Pumukkale means cotton castle in Turkish but it really is sexy, amateur, eastern European (taking a stab in the dark here) photo-shoot castle.
Pumukkale is an ancient hot spring in turkey. It is beautiful with its blinding white travertine’s and is turquoise water and stunning views. But the beauty only last so long. Your tour bus allotted 3 hours seems like an age away while you are sitting in knee high lukewarm mineral water getting prunie. I did see the odd band-aid too. It was kind of like a super beautiful public wadding pool or if you have been there, the lagoon in Airlie Beach. You know then one. Slightly warm and full of backpacker syphilis.

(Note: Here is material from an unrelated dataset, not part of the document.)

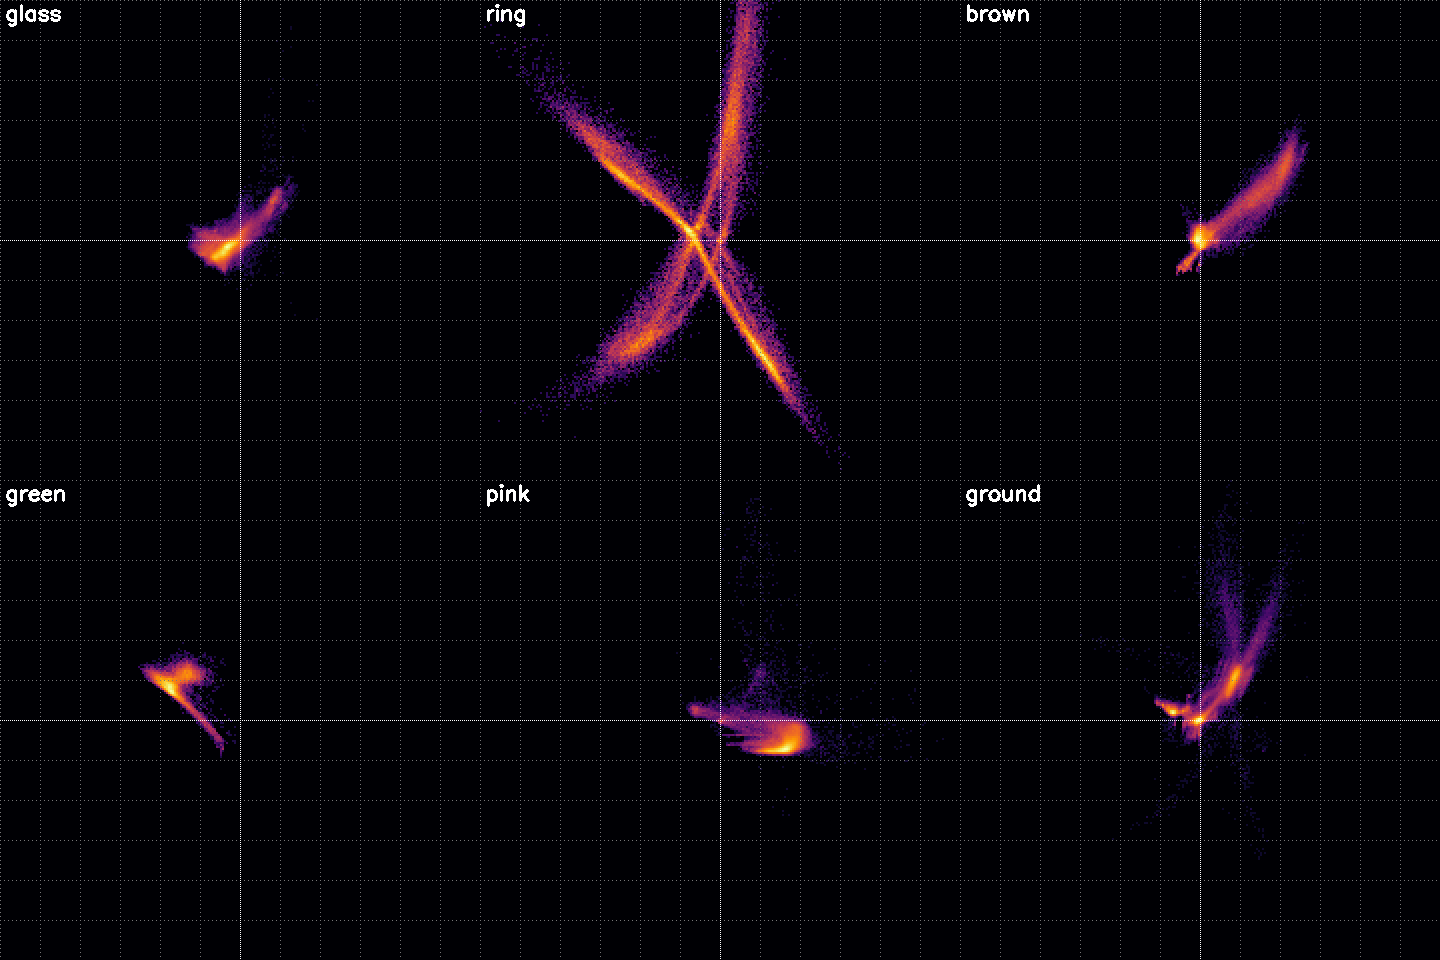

Anyway, luckily for Sam and I, our boredom abated when we started to spot a strange trend. Everywhere you looked there were people, tourist, posing for photos. This may not seem strange as this was a tourist spot full of tourist in varyingly different shades of tan, in there swimwear taking photos of each other. Like tourist do. But these tourists were posing like they were in the next issue of Picture or some other amateur nudie zine. Some giant, middle-aged, overweight, what I can only guess as Italian, tanned men were stretched out on the white clay deposit with only black DTs to hide their shame from the camera. Lets say ‘fuller figured’ girls in string bikinis leaning forward with the right angle to get the best shot of their bronzed boobies for the lens and facebook.
We took plenty of photos for you to get the picture.



This has taken sometime, promise we will be more active from now on, because there is nothing like being jobless and not wanting to spend money to eventually motivate you.
We went to an expat Canadian thanks giving in the United Arab Emerits. Expat crews are always strange. The mix of foreigners is similar to an Asian hotel buffet breakfast. It doesn’t always go together but you try and make the most of it. We met Hanz. He was tall with blonde hair. He had bootstrap style blonde beard. He wore red pants with a navy v-neck designer shirt and those shoes that aren’t runners but aren’t skate shoes, those weird Euro trainers. He was from Austria and he made no sense. His English was a broken mix of English slang with a thick Austrian accent and he misunderstood everything you said. I caught maybe every third word that tumbled from his mouth. He was also the most wasted person there.
We were some of the last to leave the party. On our walk down the dusty street trying to hail a taxi Hanz pulled up in his sleek silver car, voice muffled by the techno from his stereo. He offered us a lift back to our hotel. In the UAE drink driving is not done. The legal limit is 0. If you are caught drink driving you are often jailed for as long as the police decide. If you were in an accident and they found out you had been drinking, no matter how little, everything will be your fault. As we were driving the short distance back to the hotel a police car drove past us. ‘Oh no’ Hanz casually exclaimed, then reached for his pint size can of Heineken, which we had not seen was resting in the cup holder and takes a swig.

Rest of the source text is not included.